The Pound to Euro Exchange Rate has strengthened from 1.191 this morning to 1.201 this afternoon, as investors reacted slowly but surely to a breakdown in Greek debt talks.
The Eurozone benefitted from a positive start to the day with Manufacturing and Index figures rising above the 50.0 mark in Germany which in turn caused both stats to grow in the EU as well. Debt auctions went very well in Spain with €2.5 billion of short-term debt sold; 3-month yields dropped from 1.735% to 1.285% and 6-month paper bills fell from 2.435% to 1.847%. The ever-steady Netherlands who retain their AAA credit rating, sold 30-year debt with yields falling from 4.03% to just 2.69% and €495 million of 2013 bonds with virtually no yield at 0.074%.
This good news however, was sidelined as Eurogroup finance ministers ruled that Greek bonds be cut in half with a new coupon value of 3.5% rather than the 4.0% demanded by private sector investors. The decision stoked fears that Greece may be forced to make the cut involuntarily, which could trigger Credit Default Swap payments. CDS payments in Greece come with the risk of contagion to other struggling Eurozone economies – of which there is an abundance of with Portugal, Spain, Italy, and Ireland coming to mind.

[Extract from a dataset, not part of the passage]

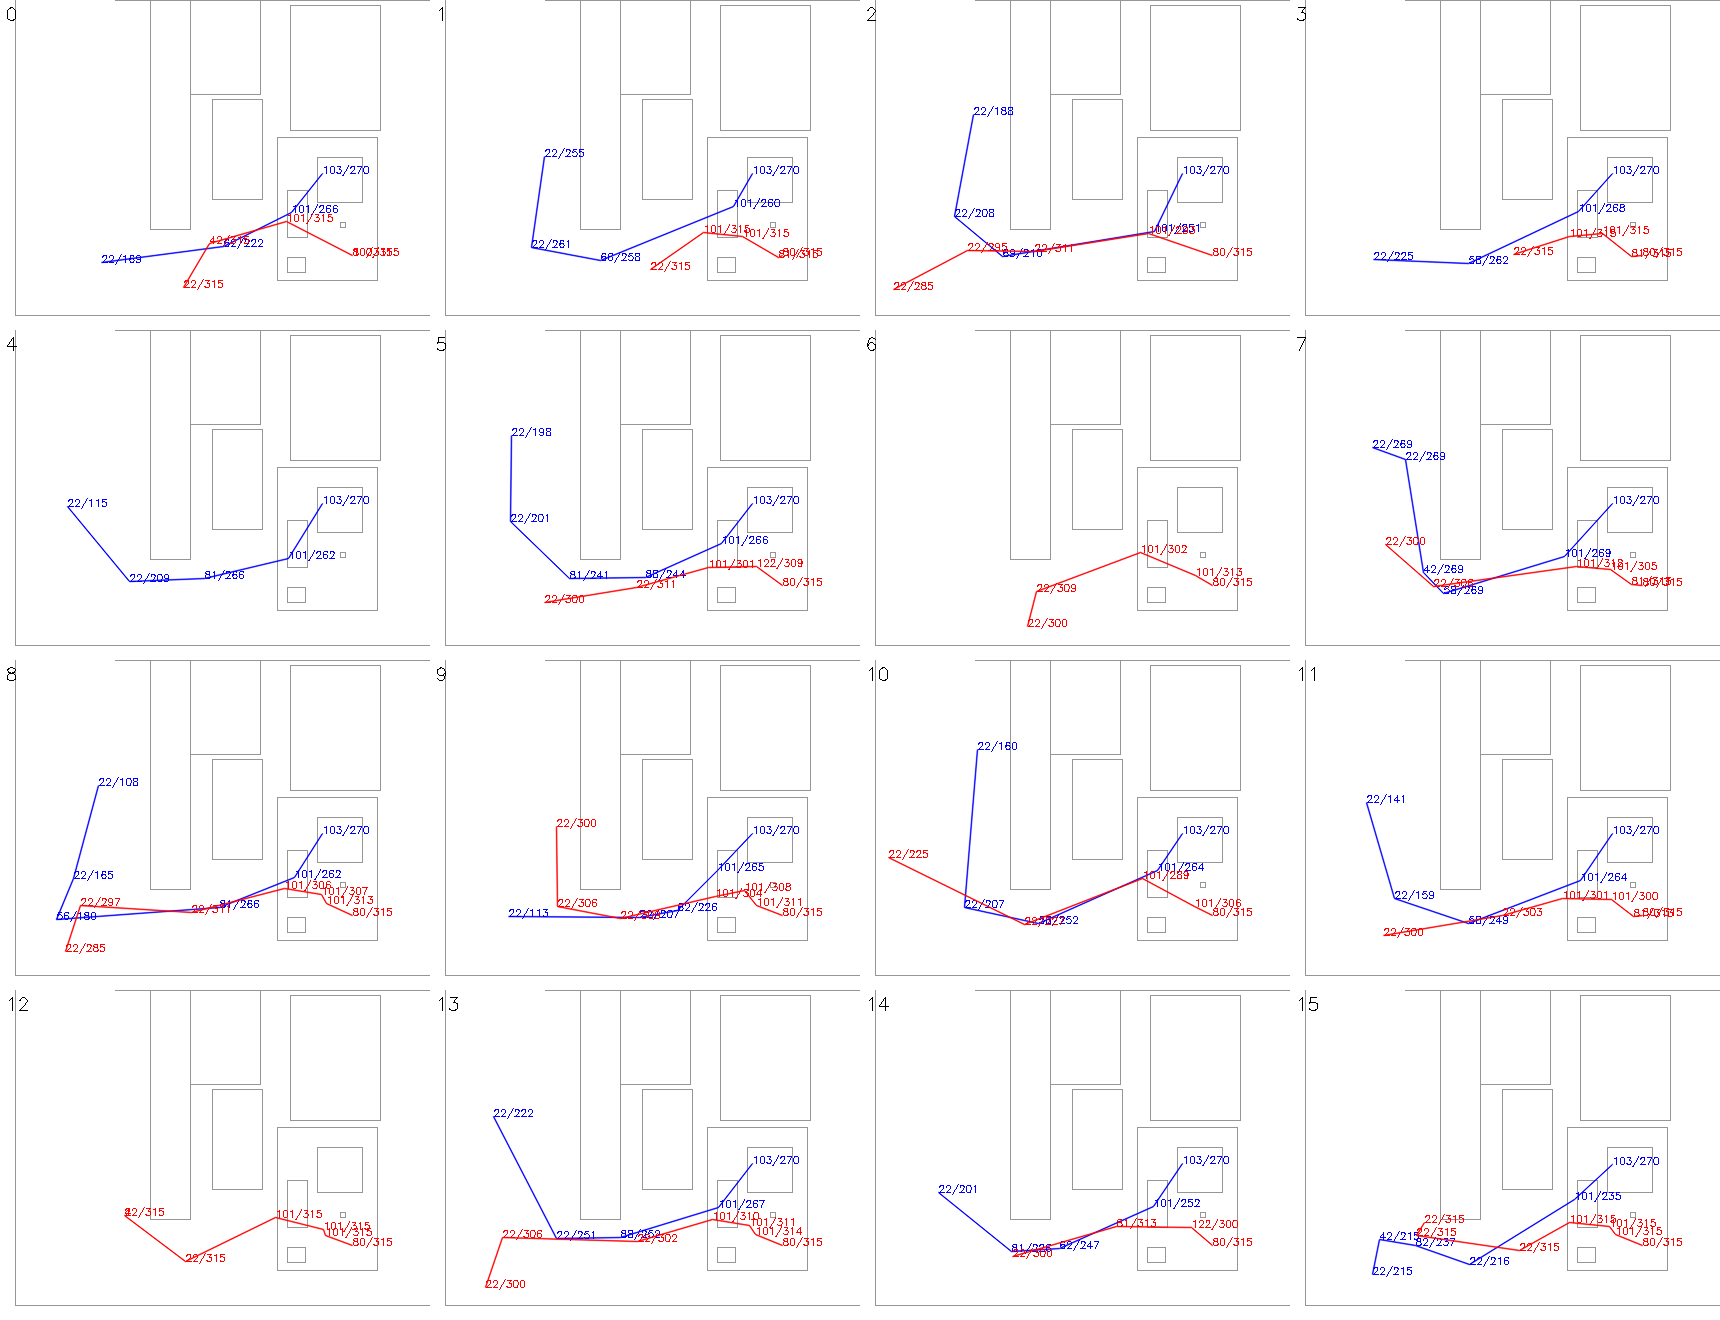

The bubbling troubles that circulate around the cauldron that is the Eurozone debt crisis are, according to the IMF, approaching boiling point. The International Monetary Fund has cut its world growth outlook to 3.3% from 4.0%, citing the ‘Euro area economy’ as the primary concern. Eurozone growth has been cut from 1.1% down to a contraction of 0.5% and UK growth has been slashed from 1.6% to 0.6% due to the area entering a ‘perilous new phase.’